192
duckWit
6y

The worst career choice I ever made was walking away from a six figure salary software development job with benefits to focus on the small startup I co-founded just a few years earlier. My wife and I had two small children at the time and my wife was also nearly 8 months pregnant with our third. It resulted in an approximate 70% reduction in income, prematurely cashed out 401k and loss of existing health insurance.

To be fair, it was also simultaneously the best career choice I ever made. Three years later I make more now than I originally walked away from. The raw roads of stress, anger, fear and complete uncertainty have aged both me and my wife at an accelerated rate but we have grown closer to each other than we would otherwise be. We have relied on each other, and she has been unbelievably supportive with all the late nights and required traveling. We discovered what we are capable of. In one day it will be October. In one day it will be the month that we finally pay off our last batch of credit card debt that resulted from that career choice.

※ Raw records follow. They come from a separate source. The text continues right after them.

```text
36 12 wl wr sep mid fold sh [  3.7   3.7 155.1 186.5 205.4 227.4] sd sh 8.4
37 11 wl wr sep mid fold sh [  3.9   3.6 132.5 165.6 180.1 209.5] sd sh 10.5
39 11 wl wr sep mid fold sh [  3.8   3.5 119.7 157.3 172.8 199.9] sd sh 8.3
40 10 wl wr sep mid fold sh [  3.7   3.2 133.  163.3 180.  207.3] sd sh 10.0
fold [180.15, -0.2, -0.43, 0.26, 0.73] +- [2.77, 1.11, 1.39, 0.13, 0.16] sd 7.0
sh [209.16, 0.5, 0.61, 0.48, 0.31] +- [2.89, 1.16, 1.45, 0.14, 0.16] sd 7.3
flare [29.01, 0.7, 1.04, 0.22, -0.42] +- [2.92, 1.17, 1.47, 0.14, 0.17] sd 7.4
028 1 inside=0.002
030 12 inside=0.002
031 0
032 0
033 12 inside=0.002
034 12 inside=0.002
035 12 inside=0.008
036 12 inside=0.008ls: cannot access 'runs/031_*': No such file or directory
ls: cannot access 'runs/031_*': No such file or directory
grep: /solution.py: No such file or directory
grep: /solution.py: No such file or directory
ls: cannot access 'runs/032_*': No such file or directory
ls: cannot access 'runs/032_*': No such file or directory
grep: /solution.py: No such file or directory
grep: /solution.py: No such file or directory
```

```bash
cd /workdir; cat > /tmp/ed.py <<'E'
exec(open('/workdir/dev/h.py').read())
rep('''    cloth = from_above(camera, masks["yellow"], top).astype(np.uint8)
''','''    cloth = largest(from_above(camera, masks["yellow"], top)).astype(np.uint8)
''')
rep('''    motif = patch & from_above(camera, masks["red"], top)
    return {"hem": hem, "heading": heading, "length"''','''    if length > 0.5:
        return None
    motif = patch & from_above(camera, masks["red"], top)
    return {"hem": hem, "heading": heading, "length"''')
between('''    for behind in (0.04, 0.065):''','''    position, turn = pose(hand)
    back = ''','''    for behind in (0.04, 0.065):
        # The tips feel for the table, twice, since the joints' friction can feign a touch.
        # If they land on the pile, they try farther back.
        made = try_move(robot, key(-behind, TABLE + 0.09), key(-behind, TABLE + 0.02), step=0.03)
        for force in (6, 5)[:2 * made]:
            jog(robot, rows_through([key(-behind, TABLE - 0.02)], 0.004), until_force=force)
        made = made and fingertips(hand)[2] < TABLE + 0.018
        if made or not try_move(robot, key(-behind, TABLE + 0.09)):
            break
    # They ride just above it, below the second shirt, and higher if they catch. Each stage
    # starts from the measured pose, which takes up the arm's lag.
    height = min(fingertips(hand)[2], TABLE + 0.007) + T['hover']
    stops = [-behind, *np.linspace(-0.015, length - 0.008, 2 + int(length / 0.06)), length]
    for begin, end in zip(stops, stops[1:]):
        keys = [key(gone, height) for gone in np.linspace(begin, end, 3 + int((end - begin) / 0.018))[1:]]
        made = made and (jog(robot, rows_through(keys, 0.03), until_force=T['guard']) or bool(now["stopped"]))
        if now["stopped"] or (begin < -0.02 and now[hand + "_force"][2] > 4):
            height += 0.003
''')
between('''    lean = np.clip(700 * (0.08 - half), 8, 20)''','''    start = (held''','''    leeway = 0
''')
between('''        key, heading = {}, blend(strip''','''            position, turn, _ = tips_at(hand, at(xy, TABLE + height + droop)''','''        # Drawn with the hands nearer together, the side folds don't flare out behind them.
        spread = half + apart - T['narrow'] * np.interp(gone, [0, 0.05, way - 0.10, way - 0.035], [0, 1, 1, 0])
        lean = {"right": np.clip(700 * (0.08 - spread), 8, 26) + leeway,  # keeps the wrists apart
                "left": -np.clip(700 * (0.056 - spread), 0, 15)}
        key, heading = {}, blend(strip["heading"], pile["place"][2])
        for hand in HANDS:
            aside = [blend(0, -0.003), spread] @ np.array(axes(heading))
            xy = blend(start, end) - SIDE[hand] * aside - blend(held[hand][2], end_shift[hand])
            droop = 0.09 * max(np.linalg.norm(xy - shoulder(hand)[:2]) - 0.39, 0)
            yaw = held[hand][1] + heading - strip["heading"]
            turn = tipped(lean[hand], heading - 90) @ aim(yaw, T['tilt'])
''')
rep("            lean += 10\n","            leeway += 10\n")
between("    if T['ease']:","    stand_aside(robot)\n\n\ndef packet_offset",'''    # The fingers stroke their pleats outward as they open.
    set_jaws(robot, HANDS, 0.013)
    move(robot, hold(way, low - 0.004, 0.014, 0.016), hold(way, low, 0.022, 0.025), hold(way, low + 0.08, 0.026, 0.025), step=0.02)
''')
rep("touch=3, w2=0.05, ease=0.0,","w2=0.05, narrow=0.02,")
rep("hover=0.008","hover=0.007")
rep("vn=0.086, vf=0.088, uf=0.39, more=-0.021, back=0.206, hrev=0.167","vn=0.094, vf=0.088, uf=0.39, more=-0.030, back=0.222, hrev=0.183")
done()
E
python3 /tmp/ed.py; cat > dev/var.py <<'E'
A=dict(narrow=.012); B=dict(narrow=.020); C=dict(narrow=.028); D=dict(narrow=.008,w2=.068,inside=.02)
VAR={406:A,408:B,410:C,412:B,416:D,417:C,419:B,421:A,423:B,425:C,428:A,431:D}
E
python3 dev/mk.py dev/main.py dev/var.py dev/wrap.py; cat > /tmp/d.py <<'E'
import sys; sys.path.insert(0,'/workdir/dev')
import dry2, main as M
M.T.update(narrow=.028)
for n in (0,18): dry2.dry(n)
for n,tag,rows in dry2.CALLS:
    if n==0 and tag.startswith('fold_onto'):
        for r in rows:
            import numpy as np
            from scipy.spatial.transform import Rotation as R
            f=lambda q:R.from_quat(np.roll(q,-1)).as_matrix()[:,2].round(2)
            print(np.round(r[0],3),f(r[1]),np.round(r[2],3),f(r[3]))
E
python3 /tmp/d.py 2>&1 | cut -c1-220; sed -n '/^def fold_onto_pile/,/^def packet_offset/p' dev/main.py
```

I cannot recommend following in our footsteps as from where I’m sitting there are much better, more calculated ways of going about it. Logically, what we did was beyond stupid. Luckily for us, we were still young enough to not grasp the full magnitude of stupidity and we also refused to fail. It’s also crucial to have stellar business partners who are just as crazy and just as determined. We have all labored tremendously and we have each played critical roles in our success. The hard times of fear and uncertainty aren’t over. I don’t think they will ever be, to be honest. But, it sure has been one hell of a ride. I wouldn’t change a thing.

Comments
  • 33
    Congratulations! I'd never have the courage to walk away from a permanent job until I'd already built up a reasonably profitable side business, so props to you - that takes committment! :-)
  • 15
    Out of curiosity, what on earth sort of dev job were you doing to net 6 figures?!
  • 5
    @Brolls The question we all are thinking
  • 6
    You won't recommend the path. But anyone who takes the path, even with n times better planning, will still learn things only the hard way.

    Life is a bitch.
  • 1
    Out of interest, are you now working at your startup?

    What was it?
  • 1
    @AlmondSauce thanks. It was a terrifying leap for sure.
  • 2
    @Brolls @monkeyname

    Probably payments/banking.

    I work for a pretty big payments company and do 6 figures, but thats in AUD. So /shrug
  • 4
    @Brolls I was a software engineer for a company making litigation/data discovery software. Lots of rich law firm clients.
  • 2
    @gymmerDeveloper I'm sure you are right, the same lessons will end up being learned and usually learned the hard way. If people want to try to break the mold and do their own thing, all power to them, I definitely encourage the pursuit of a dream. I just don't necessarily encourage *my* exact path.
  • 2
    @rusty-hacker yes, I'm now working full time for our startup. It's pretty great. Still crazy amounts of work, but there are also days like today. Today, I played 18 holes of golf with existing clients and prospective clients. It's awesome.
  • 0
    Which area did you work in?
  • 0
    @theKarlisK
    Thats what i write.
  • 0
    @busybeemel it was a full-stack gig. Database down to UI.
  • 0
    Great!

    Have you showed this post to your colleges and wife?
  • 0
    what company?
  • 0
    @Brolls working at one of the big companies MS, Google and such have those salaries.
    I have six figures salary also. I also walked away from my self employment to work for such a company. In 2 month I'm self employed again.

    Worked 2 years for one of those big companies and was great. Hard to get in, but once that hurdle is done. It's really good on the CV and such.